So this human society should be divided into eight divisions. That is first-class human society. Just like any organization, any establishment, there are divisions of labor. The directing board, board of directors there are, then the secretarial board, then ordinary clubs, then menial, then workers. There must be division; otherwise it's chaotic. Nowhere you'll find without division it is going on very smoothly. There must be division. Therefore Kṛṣṇa says in the Bhagavad-gītā, cātur-varṇyaṁ mayā sṛṣṭaṁ guṇa-karma-vibhāgaśaḥ (BG 4.13). It is ordered by God that there should be four divisions for the materialistic condition of life and four divisions for spiritual upliftment. So there must be the brāhmaṇa, cātur-varṇyaṁ mayā sṛṣṭam (BG 4.13). Varṇa means four divisions of society. Varṇa means class. It has been taken now as caste; but actually class. Class is not caste.

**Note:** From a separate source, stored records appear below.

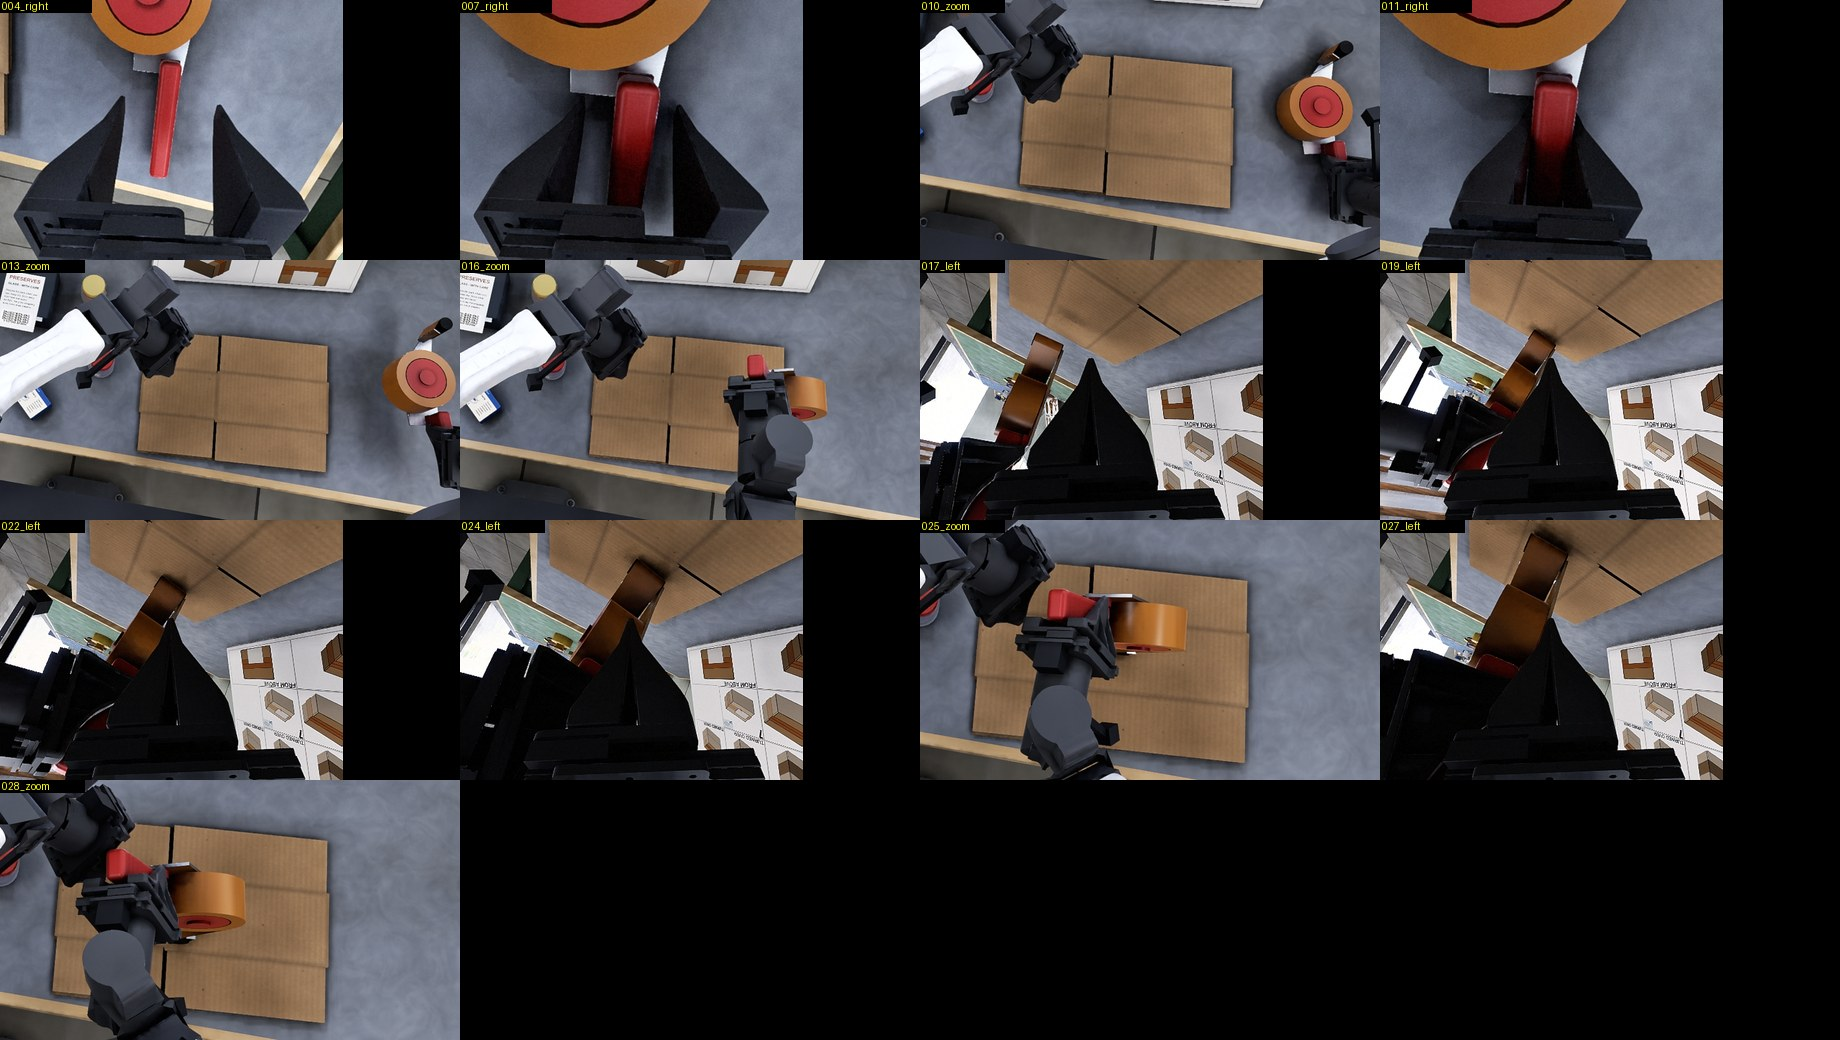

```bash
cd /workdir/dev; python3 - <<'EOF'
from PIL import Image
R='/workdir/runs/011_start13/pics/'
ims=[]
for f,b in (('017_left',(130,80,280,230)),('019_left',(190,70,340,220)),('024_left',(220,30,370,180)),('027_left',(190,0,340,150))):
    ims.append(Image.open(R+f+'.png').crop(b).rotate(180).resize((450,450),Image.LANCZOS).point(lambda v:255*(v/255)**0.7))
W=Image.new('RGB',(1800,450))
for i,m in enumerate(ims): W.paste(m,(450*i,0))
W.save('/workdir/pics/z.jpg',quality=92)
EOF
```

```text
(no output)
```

Caste, of course... Throughout the whole world there is no such thing as caste. But anyway, in India there is caste. But Kṛṣṇa says that cātur-varṇyaṁ mayā sṛṣṭam: (BG 4.13) "Four divisions of classes I have created—brāhmaṇa, kṣatriya, vaiśya, śūdra." Who is a brāhmaṇa? That is also described in the Bhagavad-gītā: satya, śama, dama, titikṣā, ārjava, āstikyam, jñāna, vijñāna, so many qualifications required to become a brāhmaṇa. Not that because I was born in a brāhmaṇa family... This is discussed in Śrīmad-Bhāgavatam, that to take birth in a brāhmaṇa family is not all. You must be qualified, śamo damas titikṣā. That is required. The Indian culture has failed at the present moment because instead of considering the qualifications, they accept only the birth: The birth in a brāhmaṇa family makes a man a brāhmaṇa. No. That is not the shastric injunction. Qualities. There must be qualities.

So without such division... Therefore there is no such thing as Hindu dharma. No. There is no such word in the whole Vedic literature. You won't find in the Bhagavad-gītā or Bhāgavata as Hindu dharma. There is one word as bhāgavata-dharma, but there is no such word as Hindu dharma. This Hindu dharma or Hindu... This is creation by our neighbor, Indian neighbor, the Middle-east Muhammadans. They gave the name, Indian people, as "Hindu." "Hindu" means... There is one river, Sindhu. The Muhammadans, they pronounce sa as ha. So those who were on the other side of the Sindhu River, Hindu River, they were called Hindus. But actually Vedic religion is neither for Hindus nor for Christian nor for... It is meant for the human being. Vedic literature. So in the Vedic literature... This Bhagavad-gītā, Śrīmad-Bhāgavatam, they are Vedic literature. So there is injunction for observing the rules and regulations of varṇa and āśrama, four classes and four āśrama. Āśrama means where spiritual cultivation is practiced. That is called āśrama. So brahmacārī, gṛhastha, vānaprastha and sannyāsa. Cātur-varṇa and cātur-āśrama, material and spiritual. So sannyāsī is supposed to be on the topmost of the human society. Cātur-varṇa, four classes then, among the varṇas, there are four classes: brahmacārī, gṛhastha, vānaprastha, and sannyāsa. Sannyāsa is the topmost order of human society.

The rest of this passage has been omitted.